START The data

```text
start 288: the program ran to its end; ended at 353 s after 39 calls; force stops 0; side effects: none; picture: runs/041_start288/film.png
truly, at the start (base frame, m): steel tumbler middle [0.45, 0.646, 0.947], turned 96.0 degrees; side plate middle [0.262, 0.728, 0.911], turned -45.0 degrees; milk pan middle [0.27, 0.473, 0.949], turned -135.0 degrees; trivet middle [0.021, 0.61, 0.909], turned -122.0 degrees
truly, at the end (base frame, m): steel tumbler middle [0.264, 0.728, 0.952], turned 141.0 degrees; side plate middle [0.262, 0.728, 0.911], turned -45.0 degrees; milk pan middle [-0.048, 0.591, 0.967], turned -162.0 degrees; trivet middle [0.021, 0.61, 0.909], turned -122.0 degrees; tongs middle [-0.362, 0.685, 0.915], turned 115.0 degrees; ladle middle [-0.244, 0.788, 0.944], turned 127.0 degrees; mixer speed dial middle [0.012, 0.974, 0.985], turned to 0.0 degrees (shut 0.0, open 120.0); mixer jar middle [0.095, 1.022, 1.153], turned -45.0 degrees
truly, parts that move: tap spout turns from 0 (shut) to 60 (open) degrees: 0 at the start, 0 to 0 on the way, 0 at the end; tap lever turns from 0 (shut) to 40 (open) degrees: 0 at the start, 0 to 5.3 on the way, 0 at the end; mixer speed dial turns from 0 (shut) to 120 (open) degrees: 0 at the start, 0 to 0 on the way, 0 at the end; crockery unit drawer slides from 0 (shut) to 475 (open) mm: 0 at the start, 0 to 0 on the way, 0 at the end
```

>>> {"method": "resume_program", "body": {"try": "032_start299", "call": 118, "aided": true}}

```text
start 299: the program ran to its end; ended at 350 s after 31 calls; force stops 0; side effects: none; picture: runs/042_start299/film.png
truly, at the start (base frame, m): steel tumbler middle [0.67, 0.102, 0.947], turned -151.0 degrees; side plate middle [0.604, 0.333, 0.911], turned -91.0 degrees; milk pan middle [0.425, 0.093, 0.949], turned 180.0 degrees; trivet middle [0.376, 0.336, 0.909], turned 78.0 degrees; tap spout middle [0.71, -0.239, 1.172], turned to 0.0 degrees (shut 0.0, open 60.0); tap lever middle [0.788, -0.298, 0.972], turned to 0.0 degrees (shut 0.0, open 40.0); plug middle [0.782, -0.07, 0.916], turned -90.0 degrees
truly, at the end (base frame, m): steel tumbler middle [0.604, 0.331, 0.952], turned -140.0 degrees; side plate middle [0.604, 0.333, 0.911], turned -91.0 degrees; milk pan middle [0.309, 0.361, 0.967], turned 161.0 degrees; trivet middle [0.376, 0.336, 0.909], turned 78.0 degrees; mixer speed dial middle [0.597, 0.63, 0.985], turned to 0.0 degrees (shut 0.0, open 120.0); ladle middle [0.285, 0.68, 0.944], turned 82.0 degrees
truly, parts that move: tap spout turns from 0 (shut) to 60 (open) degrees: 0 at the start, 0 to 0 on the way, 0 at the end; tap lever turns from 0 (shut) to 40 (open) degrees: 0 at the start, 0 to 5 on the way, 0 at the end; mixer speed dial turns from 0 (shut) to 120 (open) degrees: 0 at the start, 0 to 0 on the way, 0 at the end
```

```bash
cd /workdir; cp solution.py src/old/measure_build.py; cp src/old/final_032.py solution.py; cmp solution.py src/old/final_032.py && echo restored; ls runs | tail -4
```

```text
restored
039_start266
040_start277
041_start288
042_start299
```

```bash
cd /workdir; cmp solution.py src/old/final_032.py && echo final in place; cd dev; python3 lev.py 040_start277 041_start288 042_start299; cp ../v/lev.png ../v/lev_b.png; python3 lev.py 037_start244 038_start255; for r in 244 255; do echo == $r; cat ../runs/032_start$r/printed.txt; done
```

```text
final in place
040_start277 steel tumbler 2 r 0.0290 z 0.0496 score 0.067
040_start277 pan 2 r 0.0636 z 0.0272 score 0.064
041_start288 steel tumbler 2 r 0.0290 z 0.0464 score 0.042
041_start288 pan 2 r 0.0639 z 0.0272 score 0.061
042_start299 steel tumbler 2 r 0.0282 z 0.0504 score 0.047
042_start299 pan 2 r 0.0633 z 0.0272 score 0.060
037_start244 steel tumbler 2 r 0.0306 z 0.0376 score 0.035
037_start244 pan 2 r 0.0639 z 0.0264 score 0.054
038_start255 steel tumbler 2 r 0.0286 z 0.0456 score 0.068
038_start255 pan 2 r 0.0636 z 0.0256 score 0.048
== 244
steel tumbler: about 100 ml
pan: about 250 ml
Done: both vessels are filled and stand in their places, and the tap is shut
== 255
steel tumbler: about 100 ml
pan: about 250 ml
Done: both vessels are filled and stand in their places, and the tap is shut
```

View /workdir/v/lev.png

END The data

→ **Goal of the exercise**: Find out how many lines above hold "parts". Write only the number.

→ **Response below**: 2